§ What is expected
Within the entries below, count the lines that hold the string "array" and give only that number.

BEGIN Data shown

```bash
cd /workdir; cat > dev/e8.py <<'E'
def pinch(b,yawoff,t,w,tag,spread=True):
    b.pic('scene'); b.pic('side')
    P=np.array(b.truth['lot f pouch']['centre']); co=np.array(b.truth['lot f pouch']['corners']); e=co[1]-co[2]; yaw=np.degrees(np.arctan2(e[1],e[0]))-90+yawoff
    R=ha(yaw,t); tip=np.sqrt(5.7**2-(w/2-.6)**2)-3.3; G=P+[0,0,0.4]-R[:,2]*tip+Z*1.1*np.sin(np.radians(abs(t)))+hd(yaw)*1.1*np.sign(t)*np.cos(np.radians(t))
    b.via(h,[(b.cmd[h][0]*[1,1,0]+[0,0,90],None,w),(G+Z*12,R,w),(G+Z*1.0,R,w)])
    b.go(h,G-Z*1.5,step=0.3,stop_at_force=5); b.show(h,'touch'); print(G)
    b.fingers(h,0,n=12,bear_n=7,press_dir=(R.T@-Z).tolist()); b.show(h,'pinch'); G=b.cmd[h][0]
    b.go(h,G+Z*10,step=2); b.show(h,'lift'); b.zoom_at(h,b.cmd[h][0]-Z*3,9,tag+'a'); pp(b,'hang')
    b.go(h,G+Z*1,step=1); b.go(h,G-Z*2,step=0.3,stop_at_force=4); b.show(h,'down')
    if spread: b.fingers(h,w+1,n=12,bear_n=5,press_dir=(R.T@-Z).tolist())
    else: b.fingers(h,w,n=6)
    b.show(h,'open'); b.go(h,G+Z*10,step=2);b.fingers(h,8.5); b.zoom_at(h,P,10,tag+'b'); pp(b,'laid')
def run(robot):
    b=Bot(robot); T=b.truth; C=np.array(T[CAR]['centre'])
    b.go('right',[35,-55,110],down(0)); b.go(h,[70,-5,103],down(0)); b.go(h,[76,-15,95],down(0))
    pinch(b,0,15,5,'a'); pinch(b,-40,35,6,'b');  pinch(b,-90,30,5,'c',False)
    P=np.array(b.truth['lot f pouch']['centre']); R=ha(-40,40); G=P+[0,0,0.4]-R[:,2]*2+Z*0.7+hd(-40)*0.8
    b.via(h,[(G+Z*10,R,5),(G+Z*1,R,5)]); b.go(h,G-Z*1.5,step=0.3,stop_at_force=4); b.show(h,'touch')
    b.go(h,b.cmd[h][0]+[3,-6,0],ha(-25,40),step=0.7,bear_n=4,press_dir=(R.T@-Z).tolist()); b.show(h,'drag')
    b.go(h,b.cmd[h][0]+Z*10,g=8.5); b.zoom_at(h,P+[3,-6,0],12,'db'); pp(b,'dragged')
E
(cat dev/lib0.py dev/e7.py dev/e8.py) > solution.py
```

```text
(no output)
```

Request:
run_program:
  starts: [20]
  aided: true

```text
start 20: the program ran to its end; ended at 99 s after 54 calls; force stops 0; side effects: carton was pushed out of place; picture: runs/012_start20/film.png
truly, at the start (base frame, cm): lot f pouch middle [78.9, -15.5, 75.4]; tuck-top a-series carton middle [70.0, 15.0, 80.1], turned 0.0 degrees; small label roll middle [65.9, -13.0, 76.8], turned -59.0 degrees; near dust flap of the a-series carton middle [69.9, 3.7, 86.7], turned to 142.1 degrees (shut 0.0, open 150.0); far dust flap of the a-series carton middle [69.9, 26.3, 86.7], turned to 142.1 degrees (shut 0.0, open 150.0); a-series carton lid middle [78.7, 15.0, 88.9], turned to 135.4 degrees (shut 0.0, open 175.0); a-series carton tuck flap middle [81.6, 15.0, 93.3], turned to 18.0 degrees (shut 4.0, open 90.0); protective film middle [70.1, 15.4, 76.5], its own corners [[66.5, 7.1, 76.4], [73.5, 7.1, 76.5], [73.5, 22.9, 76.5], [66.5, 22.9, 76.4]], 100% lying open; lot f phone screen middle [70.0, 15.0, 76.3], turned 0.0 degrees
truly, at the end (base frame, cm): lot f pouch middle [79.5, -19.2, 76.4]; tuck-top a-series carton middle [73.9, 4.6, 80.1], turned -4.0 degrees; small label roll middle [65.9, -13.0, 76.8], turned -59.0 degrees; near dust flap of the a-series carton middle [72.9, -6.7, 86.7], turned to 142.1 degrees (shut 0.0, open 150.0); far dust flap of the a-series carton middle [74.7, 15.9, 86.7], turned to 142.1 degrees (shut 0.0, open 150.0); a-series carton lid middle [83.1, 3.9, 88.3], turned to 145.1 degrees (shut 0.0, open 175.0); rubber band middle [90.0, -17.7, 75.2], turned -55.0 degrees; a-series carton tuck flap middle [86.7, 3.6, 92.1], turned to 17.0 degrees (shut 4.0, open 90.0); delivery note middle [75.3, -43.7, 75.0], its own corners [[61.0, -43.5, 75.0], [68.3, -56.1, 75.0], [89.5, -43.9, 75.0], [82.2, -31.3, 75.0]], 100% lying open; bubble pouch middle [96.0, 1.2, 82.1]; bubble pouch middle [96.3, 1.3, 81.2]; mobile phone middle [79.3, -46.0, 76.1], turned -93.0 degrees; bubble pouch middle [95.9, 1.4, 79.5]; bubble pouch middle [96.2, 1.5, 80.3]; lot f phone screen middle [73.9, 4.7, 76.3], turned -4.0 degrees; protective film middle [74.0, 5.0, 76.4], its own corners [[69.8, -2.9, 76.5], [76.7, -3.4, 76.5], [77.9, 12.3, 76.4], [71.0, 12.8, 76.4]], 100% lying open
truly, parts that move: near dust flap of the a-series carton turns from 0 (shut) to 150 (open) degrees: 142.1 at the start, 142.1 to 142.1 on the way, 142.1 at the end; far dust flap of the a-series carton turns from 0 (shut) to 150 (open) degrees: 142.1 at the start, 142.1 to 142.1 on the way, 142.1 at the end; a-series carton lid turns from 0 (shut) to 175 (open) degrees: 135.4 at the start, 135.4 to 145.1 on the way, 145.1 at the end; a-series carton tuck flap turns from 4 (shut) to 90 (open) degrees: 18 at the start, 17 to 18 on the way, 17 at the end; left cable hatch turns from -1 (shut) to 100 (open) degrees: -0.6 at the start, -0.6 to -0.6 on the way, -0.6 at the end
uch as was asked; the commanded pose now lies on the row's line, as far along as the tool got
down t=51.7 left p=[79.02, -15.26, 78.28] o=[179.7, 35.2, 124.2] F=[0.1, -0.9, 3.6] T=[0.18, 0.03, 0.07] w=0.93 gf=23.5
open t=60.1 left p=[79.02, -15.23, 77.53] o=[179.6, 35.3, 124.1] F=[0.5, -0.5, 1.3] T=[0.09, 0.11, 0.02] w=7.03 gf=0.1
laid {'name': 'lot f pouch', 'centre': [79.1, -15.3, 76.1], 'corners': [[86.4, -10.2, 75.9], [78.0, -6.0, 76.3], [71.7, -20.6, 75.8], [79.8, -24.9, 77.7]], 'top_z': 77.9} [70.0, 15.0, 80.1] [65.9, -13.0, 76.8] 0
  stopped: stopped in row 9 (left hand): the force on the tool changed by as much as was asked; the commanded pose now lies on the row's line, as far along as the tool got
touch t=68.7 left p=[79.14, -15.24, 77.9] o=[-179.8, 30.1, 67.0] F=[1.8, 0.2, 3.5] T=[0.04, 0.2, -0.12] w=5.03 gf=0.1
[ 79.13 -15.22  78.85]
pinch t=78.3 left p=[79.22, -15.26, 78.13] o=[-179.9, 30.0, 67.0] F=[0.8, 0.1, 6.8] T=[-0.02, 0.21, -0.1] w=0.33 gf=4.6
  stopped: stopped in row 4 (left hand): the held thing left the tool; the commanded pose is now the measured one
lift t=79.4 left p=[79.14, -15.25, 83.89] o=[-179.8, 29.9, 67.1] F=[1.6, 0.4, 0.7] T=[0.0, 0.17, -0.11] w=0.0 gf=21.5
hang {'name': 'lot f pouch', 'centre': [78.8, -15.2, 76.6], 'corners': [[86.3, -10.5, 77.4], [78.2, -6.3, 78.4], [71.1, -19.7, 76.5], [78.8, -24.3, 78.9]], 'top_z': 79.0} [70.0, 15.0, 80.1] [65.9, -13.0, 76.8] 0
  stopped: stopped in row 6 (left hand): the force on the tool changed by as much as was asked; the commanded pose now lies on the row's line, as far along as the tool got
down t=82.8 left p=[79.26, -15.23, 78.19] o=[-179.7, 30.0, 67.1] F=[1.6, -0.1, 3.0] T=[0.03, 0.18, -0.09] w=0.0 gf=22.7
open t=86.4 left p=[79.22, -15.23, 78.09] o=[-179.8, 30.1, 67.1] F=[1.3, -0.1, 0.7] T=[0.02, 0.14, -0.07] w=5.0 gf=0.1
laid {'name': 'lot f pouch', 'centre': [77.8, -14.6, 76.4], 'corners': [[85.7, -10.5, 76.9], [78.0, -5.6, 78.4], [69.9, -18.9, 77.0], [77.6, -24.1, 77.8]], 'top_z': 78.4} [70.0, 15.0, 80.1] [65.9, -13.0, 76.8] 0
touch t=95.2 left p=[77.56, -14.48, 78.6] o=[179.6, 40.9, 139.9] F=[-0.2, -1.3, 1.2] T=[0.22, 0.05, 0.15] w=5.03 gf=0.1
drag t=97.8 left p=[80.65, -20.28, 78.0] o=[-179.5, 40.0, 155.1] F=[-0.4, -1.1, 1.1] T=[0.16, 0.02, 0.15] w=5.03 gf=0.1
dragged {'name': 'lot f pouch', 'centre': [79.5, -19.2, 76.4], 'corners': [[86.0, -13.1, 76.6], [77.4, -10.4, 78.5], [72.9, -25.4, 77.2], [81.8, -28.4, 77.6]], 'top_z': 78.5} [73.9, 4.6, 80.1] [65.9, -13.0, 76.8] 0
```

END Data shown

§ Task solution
3